Practicing relational vulnerability (Part 4)

March 3, 2008 at 10:57 pm | Posted in Vulnerability | 1 Comment
Tags: , , ,

Vulnerability is better than self-protection.

During the last month I’ve addressed, in a very basic way, various aspects of vulnerability. Today’s post is the fourth and final in the series.

Here’s a review of the key points included in the three previous installments on vulnerability:

1. Vulnerability is not a dirty word. When we choose to let others who have earned our trust influence our lives with their insight and wisdom, we are being vulnerable with them. We are giving them permission to protect us in areas of our immaturity and/or limited capacity (our weaknesses).

2. We can learn who it’s safe to be vulnerable with. Of all the people you associate with, think of those you might like to be in closer relationship with. Watch and listen for those who seem to be trusted by others, who seem to participate in deep and meaningful relationships. Slowly begin to initiate relationship with someone you feel you could eventually be vulnerable with. If you have trouble trusting (and, to some degree, many of us struggle with this), be honest about it and look for someone who can accept this about you.

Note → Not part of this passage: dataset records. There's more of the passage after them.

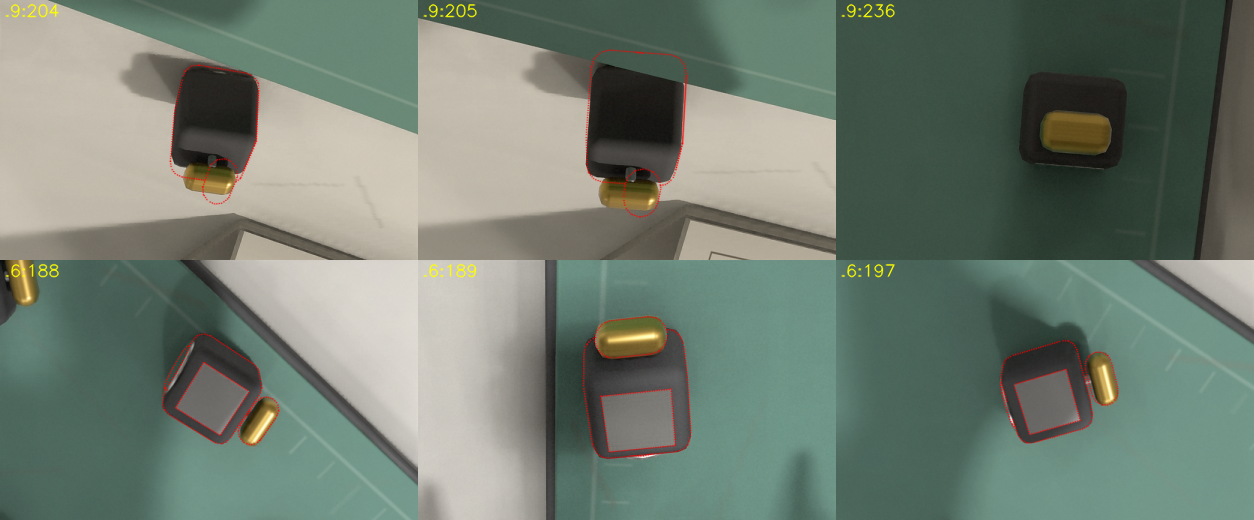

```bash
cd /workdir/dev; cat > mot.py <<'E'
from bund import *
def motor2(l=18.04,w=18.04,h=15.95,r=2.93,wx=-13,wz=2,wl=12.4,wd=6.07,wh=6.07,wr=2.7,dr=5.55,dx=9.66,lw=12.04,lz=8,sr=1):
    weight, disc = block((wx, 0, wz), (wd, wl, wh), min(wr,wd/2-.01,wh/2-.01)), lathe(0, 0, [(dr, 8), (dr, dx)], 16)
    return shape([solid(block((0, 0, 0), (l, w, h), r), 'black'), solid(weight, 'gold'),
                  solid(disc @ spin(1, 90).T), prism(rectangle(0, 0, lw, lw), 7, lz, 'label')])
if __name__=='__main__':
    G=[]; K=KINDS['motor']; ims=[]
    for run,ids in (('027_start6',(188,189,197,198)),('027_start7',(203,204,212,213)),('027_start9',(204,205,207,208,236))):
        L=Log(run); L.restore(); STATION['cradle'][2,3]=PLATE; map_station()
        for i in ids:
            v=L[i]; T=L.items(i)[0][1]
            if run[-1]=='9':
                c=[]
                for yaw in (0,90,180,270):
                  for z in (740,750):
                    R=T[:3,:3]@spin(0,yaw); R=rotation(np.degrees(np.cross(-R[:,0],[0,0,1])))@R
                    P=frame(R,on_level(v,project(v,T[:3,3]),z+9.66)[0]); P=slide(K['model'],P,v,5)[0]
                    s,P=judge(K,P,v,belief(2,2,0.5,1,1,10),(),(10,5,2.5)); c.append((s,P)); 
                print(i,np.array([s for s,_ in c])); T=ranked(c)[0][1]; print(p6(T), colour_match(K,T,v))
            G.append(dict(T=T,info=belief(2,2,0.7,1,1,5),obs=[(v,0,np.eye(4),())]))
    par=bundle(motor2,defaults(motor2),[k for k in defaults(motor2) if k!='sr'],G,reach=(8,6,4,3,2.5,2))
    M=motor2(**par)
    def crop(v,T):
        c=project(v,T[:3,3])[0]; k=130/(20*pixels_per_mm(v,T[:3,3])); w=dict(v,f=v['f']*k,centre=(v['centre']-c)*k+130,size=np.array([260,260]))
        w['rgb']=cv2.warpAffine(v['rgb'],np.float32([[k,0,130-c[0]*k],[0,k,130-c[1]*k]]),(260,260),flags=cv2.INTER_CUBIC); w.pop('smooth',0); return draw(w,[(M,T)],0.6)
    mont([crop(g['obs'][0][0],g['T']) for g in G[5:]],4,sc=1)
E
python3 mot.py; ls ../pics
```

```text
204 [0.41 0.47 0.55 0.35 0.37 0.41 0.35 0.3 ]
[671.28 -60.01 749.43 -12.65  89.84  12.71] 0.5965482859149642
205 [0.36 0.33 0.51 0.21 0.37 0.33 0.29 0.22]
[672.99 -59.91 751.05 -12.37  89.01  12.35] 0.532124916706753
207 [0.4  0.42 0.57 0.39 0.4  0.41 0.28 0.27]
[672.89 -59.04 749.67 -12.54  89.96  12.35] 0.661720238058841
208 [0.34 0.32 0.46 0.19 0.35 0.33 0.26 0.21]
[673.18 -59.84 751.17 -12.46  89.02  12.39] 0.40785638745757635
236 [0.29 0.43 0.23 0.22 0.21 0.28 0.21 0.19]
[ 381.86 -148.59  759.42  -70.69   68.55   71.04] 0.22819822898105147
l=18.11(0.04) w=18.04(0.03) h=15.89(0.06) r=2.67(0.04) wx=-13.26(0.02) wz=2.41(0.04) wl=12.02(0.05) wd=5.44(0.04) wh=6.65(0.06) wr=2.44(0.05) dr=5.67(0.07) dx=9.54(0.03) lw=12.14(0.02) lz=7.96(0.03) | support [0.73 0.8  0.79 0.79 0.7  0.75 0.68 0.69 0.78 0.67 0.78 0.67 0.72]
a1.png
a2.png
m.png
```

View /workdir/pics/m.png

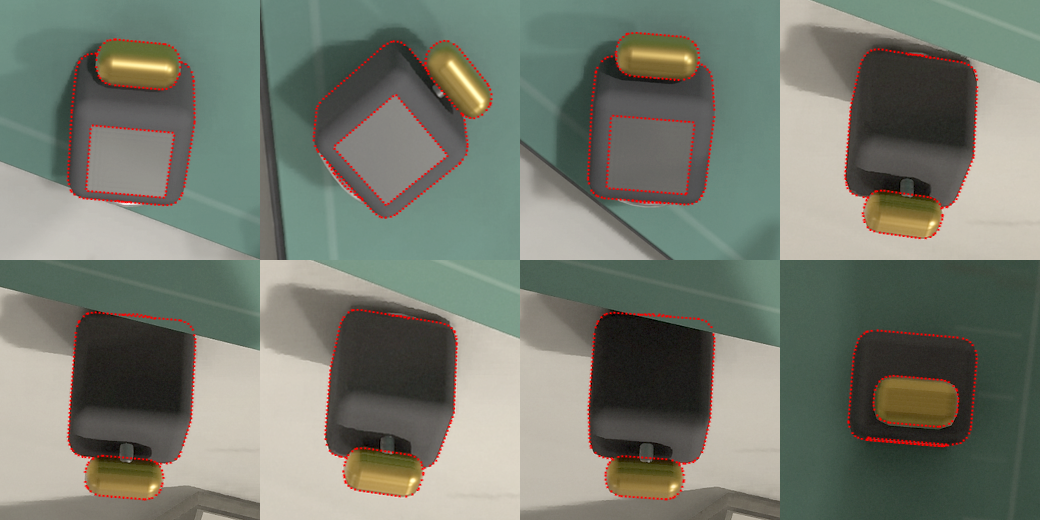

3. There can be hope and healing after relational wounding. Many of us become vulnerable to people who seem to care about us, but often we’re not mature enough to assess their trustworthiness. We can end up being deeply hurt and become self–protective. Having an emotionally safe relationship in which we can work through and forgive the hurt, can bring us hope for experiencing healthier relationships with others in the future.

So, why is vulnerability better than self-protection?

All of us have been hurt by others in varying degrees. I don’t know anyone who escapes relational pain, do you? When there is no one in our lives to help us process and forgive the pain done to us, our human tendency is to cover it up, to pull back a little further within ourselves where it feels safer than risking further wounding. On the outside we may seem fine — going about our usual business, carrying on non-threatening, surface kinds of relationships — but inside we can feel starkly alone and afraid.

When we stay trapped in this lonely, fearful interior space where it’s difficult to trust ourselves and others, we cannot receive the love others have for us. It’s way too scary to come out of hiding. We might get hurt again. We are mired in self-protection.

Finding trustworthy people with whom we can learn to be vulnerable can be challenging. Sometimes we have to search for them, at other times they find us. Whatever your situation is, it’s essential for us to cultivate trustworthy relationships where we can practice vulnerability. Not only can vulnerability free our hearts to receive love . . . vulnerability releases us to truly love others.

Click here to comment.


Create a free website or blog at
Entries and comments feeds.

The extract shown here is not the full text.